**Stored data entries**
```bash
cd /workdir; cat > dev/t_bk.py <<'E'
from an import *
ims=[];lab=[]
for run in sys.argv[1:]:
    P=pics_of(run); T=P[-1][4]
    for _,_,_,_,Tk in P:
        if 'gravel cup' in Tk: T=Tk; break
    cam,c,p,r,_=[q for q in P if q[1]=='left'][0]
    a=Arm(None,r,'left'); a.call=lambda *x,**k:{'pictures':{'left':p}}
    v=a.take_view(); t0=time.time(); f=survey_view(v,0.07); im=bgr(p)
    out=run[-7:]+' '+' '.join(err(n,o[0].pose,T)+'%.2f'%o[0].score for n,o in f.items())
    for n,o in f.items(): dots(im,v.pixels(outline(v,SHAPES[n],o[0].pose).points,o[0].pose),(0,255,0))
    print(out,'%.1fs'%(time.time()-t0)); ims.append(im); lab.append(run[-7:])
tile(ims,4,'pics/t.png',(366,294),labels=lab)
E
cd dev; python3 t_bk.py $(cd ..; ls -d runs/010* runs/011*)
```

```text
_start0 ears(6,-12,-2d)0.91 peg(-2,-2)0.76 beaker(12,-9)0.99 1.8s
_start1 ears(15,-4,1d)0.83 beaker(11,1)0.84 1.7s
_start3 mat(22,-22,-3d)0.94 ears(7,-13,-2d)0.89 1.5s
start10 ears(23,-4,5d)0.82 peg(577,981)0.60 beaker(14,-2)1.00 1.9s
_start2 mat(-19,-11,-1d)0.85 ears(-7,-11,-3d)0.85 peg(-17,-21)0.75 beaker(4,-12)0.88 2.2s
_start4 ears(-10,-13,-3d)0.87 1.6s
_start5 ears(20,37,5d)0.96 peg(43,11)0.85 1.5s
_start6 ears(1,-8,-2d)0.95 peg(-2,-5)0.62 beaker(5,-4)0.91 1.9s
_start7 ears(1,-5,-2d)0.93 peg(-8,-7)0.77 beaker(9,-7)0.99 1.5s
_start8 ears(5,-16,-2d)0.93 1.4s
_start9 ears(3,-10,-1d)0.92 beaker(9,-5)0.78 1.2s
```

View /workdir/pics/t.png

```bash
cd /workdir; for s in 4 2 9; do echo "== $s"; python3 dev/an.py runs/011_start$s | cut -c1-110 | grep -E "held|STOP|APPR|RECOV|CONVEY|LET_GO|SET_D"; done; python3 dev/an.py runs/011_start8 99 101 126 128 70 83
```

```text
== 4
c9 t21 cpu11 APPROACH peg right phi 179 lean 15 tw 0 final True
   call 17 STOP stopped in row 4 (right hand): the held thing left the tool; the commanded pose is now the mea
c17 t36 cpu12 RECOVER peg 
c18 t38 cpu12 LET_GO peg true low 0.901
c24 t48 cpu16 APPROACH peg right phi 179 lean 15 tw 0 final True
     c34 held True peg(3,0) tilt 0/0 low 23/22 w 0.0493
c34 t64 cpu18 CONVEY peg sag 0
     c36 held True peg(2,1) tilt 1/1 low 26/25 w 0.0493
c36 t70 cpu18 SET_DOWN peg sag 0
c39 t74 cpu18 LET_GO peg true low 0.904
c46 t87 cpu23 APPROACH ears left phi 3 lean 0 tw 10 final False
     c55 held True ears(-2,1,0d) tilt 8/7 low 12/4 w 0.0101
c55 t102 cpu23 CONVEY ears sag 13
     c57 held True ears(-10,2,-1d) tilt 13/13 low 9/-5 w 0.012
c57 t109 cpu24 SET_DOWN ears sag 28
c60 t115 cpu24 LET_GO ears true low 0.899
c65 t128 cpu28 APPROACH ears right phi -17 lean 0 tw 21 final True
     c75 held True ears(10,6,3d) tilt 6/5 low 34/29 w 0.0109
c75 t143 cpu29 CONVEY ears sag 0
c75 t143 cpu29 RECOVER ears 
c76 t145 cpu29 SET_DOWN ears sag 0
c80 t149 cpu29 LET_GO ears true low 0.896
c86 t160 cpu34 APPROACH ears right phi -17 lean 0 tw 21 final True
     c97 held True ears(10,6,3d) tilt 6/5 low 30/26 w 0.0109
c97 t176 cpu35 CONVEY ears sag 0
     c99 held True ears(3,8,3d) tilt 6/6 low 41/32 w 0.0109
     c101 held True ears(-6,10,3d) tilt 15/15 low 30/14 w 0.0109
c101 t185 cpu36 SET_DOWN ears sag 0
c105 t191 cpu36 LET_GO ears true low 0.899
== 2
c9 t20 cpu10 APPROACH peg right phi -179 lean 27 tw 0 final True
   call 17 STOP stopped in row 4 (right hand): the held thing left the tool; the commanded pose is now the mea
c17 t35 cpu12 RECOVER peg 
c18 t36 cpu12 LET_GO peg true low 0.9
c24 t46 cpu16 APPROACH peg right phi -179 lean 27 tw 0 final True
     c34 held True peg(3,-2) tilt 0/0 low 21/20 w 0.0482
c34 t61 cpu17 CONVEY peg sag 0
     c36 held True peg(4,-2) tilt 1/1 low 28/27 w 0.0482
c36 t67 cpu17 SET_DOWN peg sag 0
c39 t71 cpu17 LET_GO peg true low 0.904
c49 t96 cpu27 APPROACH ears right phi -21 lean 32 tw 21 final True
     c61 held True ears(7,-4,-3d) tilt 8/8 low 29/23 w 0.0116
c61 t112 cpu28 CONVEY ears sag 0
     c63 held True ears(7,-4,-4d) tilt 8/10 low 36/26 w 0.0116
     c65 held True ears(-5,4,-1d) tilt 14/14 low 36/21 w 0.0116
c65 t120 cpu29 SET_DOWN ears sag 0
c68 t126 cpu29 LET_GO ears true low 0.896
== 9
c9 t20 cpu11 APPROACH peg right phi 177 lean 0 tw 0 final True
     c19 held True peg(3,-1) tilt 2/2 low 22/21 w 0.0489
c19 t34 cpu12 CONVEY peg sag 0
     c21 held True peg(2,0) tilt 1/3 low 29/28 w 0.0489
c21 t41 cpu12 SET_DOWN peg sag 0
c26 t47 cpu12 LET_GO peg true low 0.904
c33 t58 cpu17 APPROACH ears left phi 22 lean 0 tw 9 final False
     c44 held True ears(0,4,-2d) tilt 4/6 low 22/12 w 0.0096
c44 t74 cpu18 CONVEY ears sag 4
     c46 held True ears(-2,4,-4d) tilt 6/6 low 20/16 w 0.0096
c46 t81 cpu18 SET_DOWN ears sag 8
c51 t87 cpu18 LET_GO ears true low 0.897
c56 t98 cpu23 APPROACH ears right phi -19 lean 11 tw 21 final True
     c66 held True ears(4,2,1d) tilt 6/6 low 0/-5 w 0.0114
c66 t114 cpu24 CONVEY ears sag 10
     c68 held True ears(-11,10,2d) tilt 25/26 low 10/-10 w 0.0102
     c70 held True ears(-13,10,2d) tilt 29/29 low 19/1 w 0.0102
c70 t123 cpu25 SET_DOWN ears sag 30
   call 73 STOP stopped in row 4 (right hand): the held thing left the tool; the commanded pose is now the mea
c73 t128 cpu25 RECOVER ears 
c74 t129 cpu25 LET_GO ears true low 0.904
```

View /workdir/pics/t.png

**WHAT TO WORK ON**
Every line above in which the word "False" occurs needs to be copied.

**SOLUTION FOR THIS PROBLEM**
c46 t87 cpu23 APPROACH ears left phi 3 lean 0 tw 10 final False
c33 t58 cpu17 APPROACH ears left phi 22 lean 0 tw 9 final False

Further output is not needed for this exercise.